Заступился он, значит, за девчонку из соседнего села, трое заезжих шабашников потешиться над ней хотели, а он, хоть и один, да и молод больно, восемнадцать только исполнилось, драться с ними затеял. Ну, один из них, когда Олег уже двоих к земле крепко приложил, и ножичком его достал. Но ничего, он еще и тому, что с ножиком был, руку сломал, и своим ходом к фельдшерице нашей, Вере Игнатьевне, пришел. В лице кровинушки нет, а сам улыбается, говорит: «Заштопать меня можете? Только мамке не говорите». А как тут не говорить, если его сразу же в район, в больницу. Выжил. Правда, отсрочку дали на полгодика от армии, но оно и понятно. Долго потом в милиции выясняли: кто виноват, да как дело было. Чуть Олега и не засудили. Но продала Полина коровушку, и все сразу прояснилось, как потом говорили, по примирению сторон. «Да бог с ней, с коровой, - говорила Полина, - еще наживем хозяйство. Главное, что сыночка не засудили».
А Олег не угомонился, аккурат отсрочка кончилась, ему на комиссию идти, а он опять в драку какую-то влез. И ему голову проломили, не шибко сильно, но опять на полгода отсрочка от армии ему вышла.
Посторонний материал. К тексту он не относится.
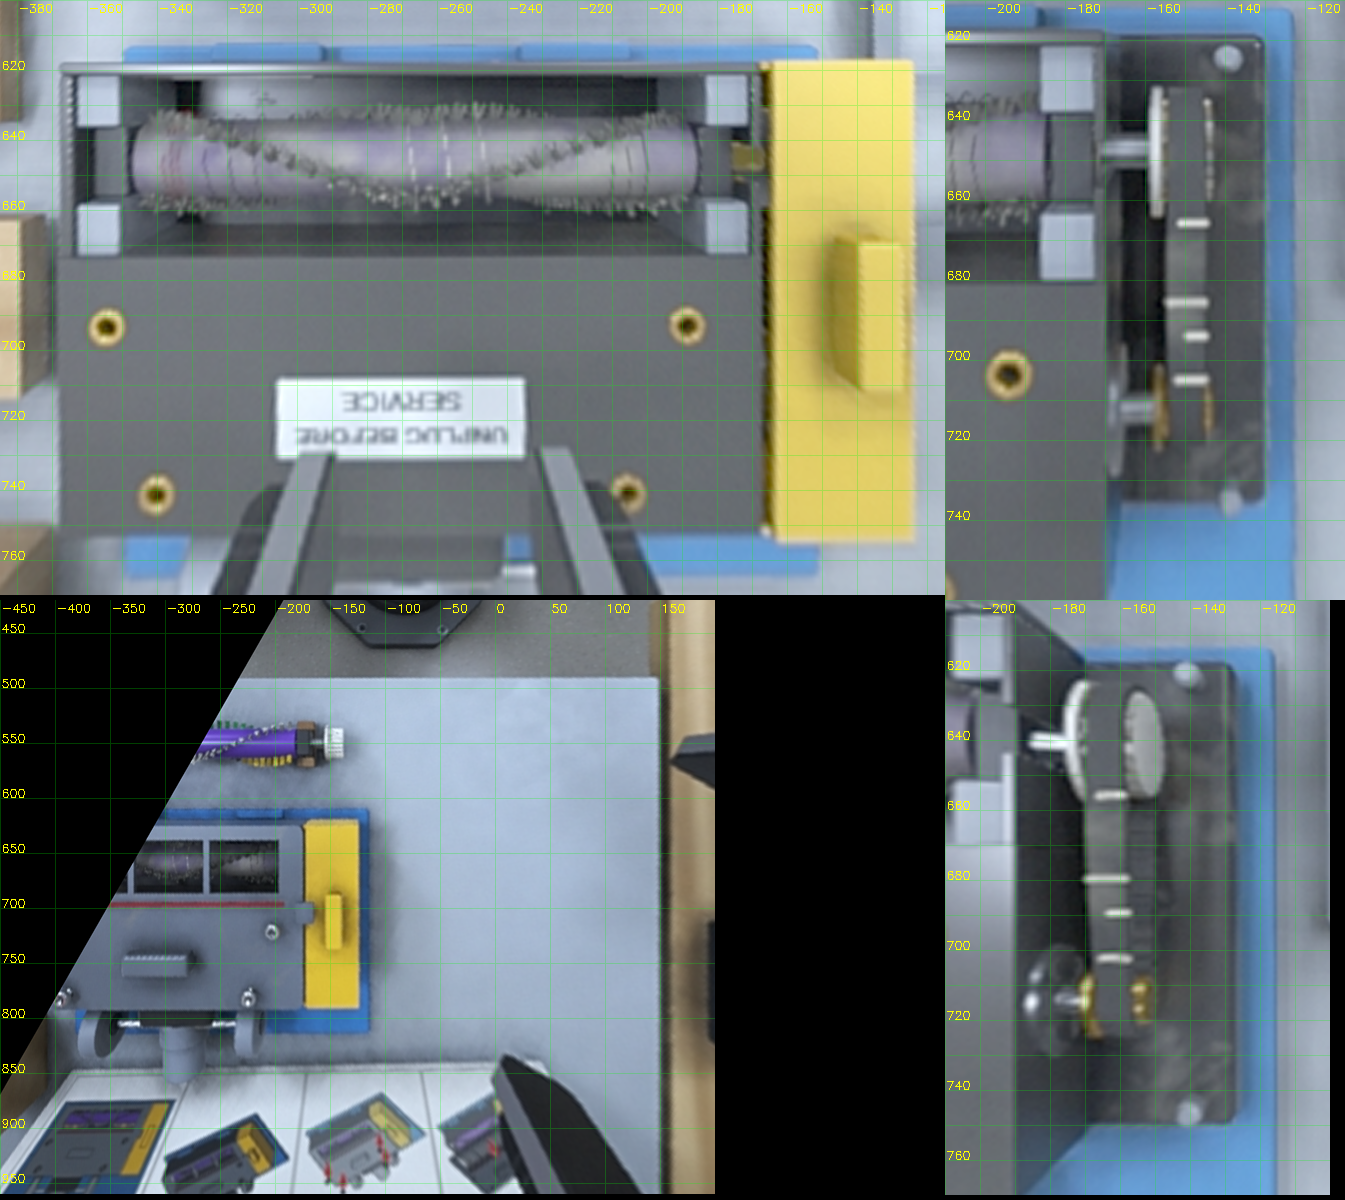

Тут, правда, милиция ничего не заводила. Как его там? Дело, что ли? А потом Олег всё же пошел в армию. Писал, что в десантники взяли. В Бакинском военном округе службу проходит.
А вот старший Полинин сын, Андрей, тот тихий, не в драку, не в пьянку, всё по дому, да с книгой сидел, хорошо учился. Как Олег год отслужил, так что-то редко от него письма приходить стали, а то часто и подробно писал. Собрался Андрей и уехал в город поступать учиться. Вот удивил всех нас, когда приехал в военной форме с погонами, а на погонах звездочки, офицер, значит. «Танкистом,- говорит, - службу прохожу». Матери радость, девкам суматоха. Погостил и дальше служить уехал. А когда уезжал, у дома еще одну яблоню посадил. Одну, значит, Василий посадил, а рядом, как в армию шел, Олег свое деревце посадил, ну а потом, значит, и Андрей. С тем и отбыл в далекие края.
Время быстро бежит, пришел срок Олегу из армии возвращаться, а его нет. Зато из соседнего села парень, что с ним в армию забрали, пришел. Грудь в значках, форма ладная, гулял по селам, удаль свою хмельную выказывал. Вот и поведал он ребятам, да девчатам, что, значит, служили они с Олегом в одной части. А как год отслужили, так их округ расформировали. И их части передали Закавказскому военному округу. А тут, как известно, помощь интернациональную Афганистану мы оказывали. Ну и из их части человек двадцать написали рапорт, с просьбой отправить их для прохождения дальнейшей службы в Демократическую республику Афганистан. Конечно, и Олег среди этих ребят. Этот, что рассказывал, хмыкал при этом и говорил с ехидцой: «Интернационалисты, ядрено корень», - и громко смеялся. И трудно было понять, толи он их, интернационалистов этих, умней, считает, толи ему стыдно, что его среди них нет.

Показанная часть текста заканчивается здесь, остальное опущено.